Un tour d’horizon du côté de la musique brésilienne. Lénine est l’un des génies penseurs de la nouvelle vague urbaine (« mangue beat » comme on les surnomme), qui se réclame du tropicalisme des années 60/70, tout en se positionnant comme l’alternative obligée d’une scène nationale qui mue au rythme du monde. Leur credo : rester résolument contemporain en créant une musique populaire (MPB) où se juxtaposent les réalités d’hier à celles du monde à venir. Leur maître à penser était Chico Science, un merveilleux compositeur. Il est mort il y a deux ans. Remarqué lors de son dernier passage parisien à la Cité de la Musique aux côtés de son compatriote Caetano Veloso, Lénine signe là son troisième opus.

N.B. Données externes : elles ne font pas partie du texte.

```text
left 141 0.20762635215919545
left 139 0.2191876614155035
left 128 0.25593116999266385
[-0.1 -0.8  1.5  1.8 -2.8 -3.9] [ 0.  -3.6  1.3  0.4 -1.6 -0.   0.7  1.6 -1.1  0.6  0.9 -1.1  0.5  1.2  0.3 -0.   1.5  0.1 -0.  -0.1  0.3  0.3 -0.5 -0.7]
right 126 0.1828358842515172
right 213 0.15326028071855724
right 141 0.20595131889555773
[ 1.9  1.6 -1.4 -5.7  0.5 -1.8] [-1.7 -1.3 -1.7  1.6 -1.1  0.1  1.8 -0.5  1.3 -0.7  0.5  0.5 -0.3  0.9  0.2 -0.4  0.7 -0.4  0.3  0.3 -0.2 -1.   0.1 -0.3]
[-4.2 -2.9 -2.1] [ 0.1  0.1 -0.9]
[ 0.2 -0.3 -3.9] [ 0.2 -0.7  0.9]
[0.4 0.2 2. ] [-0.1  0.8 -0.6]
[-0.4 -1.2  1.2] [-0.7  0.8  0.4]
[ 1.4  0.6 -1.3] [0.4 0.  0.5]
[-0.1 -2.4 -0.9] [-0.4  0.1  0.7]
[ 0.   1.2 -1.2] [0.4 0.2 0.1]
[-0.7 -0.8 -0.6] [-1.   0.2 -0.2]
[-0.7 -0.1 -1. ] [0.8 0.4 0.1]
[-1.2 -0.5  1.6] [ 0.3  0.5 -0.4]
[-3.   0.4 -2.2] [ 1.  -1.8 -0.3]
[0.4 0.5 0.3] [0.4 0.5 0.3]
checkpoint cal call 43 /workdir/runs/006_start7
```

La logique est implacable. Patrimoine d’hier et audace d’aujourd’hui se confondent. O dia em que faremos contato met en valeur le « maracatu », issu du rituel carnavalesque, sur fond d’influences pop recyclées. Né à Récife dans le Nordeste, formé à l’école du rock progressif, auteur de sketches façon « guignols de l’info », avant qu’il ne se consacre entièrement à ses compositions, Lénine en appelle ici à la magie des sons électroniques, joue les messies (« L’odyssée de la Création / l’Odyssée de l’homme / Les marteaux fébriles du Dieu de la guerre marquent le temps de mes sextines »), sample les Fabulous Trobadors français, accumule les références, de Kubrick à Moebius, en passant par Salif Keïta et Björk…
Ne recherchez surtout pas l’erreur. Il n’y en a pas. Lénine est un excellent architecte. Pour réussir à construire ses schémas sonores, il se nourrit de tout ce qui lui donne l’impression de véhiculer un discours réfléchi et moderne. Une tendance qui s’affirme tout au long de ces 14 titres. L’animal carbure à la douceur feinte. Sa voix aérienne fausse l’appréciation. Un bel album qui rappelle, sur une sensibilité légèrement différente, Chico Cesar et Fernada Abreu, avec qui il a déjà co-écrit quelques titres à succès au Brésil, dont le fameux tube Rio 40°.